How to Spot Bad Survey Respondents
16 Jun 2022

How to Spot Bad Survey Respondents

Surveys can help researchers with many aspects of understanding a given market and answering important questions such as:

  • How have trends changed?
  • What does a brand’s target audience look like? 
  • What’s the best way to segment a market?
  • Which segments are the most important to target?
  • What are potential areas for market expansion?

Because of the weight that surveys hold on informing business recommendations, it is so important that the survey responses are accurate. As this type of research is used to represent a specific population, a large number of respondents are needed to complete the survey.  Most of the time respondents are incentivized to participate in the study.  While in a perfect world every respondent is truthful, sometimes people are more focused on receiving an incentive than answering the survey truthfully.  A few bad seeds also have created survey bots, which is a way for one person to collect multiple incentives quite quickly. 

So how can you prevent bad or fake respondents from getting into your survey?  There are several methods to help make your survey as accurate as possible. 

Tips for Catching People Mindlessly Speeding Through Surveys 

How Long it Takes Respondents to Answer a Question

The simplest way to tell if a person is speeding through the questions and not taking the time to read them is by looking at how long it takes them to complete the survey. After the researchers have determined a normal time to go through the questions, they can weed out the respondents who took an absurdly short time to answer. For example, respondents who take less than a second to answer each question are red flags. 

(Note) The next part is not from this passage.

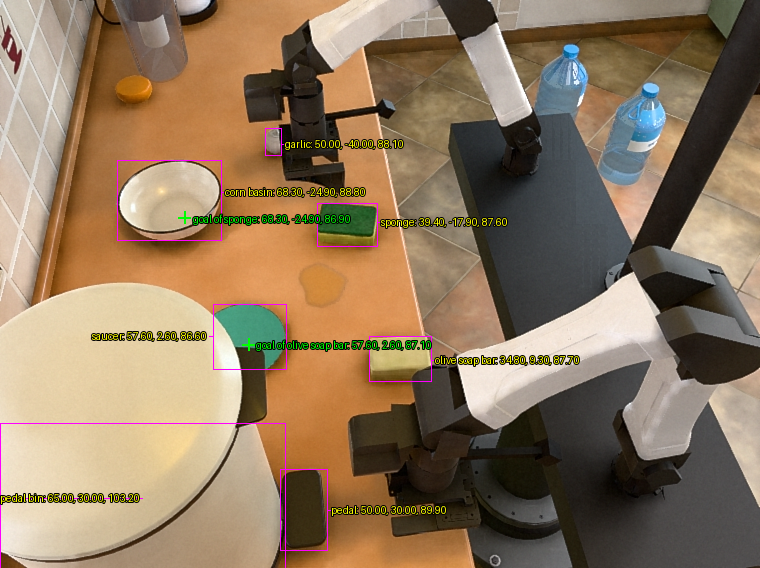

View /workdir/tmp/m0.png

Straight Lines and Patterns

Often, respondents rushing through the survey will fill out the same answer to every question. For example, if it is a grid-style question where respondents are asked to indicate, through a scale, how likely they are to do something or agree with a statement, they may choose neutral for all responses. The phrase Straight Lines gets its name because, for a grid, the shaded-in responses will form to create an image of a straight line column going down the page. On the other hand, instead of a straight line, respondents filling out the survey in a patterned format may also indicate that the questions aren’t being fully read. These responses may look like Christmas trees or triangles.

Selecting All Possible Responses

Sometimes survey questions will ask respondents to select all the answer choices that apply. For example, a question might ask what the respondent has purchased in the past month. Possible choices could include fifteen choices such as a house, car, watch, and groceries. If the respondent chooses all of the possible choices, which appears highly unrealistic, this may indicate that they are not spending enough time going through the survey.

Tips for Catching Respondents that Answer Surveys Illogically or Incorrectly

ReCaptcha In Surveys

This is the feature that is added to prevent bots from entering the survey in the first place. It is an interface that determines if the user is human based on cursor movements and clicks. Think of when you’re asked to confirm “I’m not a robot” and then to choose all the pictures that include a specific object, such as a stop sign or a certain color car.

Opposite Answers

Respondents that answer survey questions that directly contradict something they have previously recorded are important to look out for. For example, if a respondent records that they are vegan at the start of the survey and then subsequently answers a question indicating that they eat meat often, that is a red flag. 

Red Herrings

Researchers often throw in unrelated questions or answers to surveys to ensure that the respondent is paying attention. For example, surveys might include a trick question, where the statement will say, “Pick Neutral to show that you are paying attention”. It also might be a simple arithmetic question such as, “what is three plus four”. A third example is including ridiculous examples for answer choices. A question could ask about what the respondent has done in the past month and give an improbable choice such as “winning $1 million from the lottery”. All of these questions or answer choices are used to weed out participants who aren’t paying good enough attention or are zoning out. 

Tips for Open-Ended Questions in Surveys

Nonsense Open-Ended Questions

When surveys ask open-ended questions like, “Why are you optimistic about the future” and the answer is something that doesn’t make sense or is just a series of randomly generated letters or words, it is most likely a bot. Even if it isn’t a computer-generated response, respondents who answer nonsensically should be deleted regardless because they aren’t taking the survey seriously. 

Duplicate Responses

When responses to open-ended questions are generic and seem repetitive among different respondents, they are probably bots. Especially when the answers don’t exactly fit the question, such as the answer “I am optimistic” to the question above, “Why are you optimistic about the future”. Additionally, instead of hand-sorting through the responses, many companies will use IP address blockers to prevent a single device from submitting the survey more than once. 

Conclusion

It is important to review and “clean” the data after receiving all of the survey responses to ensure that the conclusions are as accurate as possible. Also, it is worth mentioning that if the survey response meets one of the criteria mentioned above, it isn’t necessarily grounds for an instant deletion of the response. It is important to go back and check through the whole survey to determine holistically if the respondent is suspicious.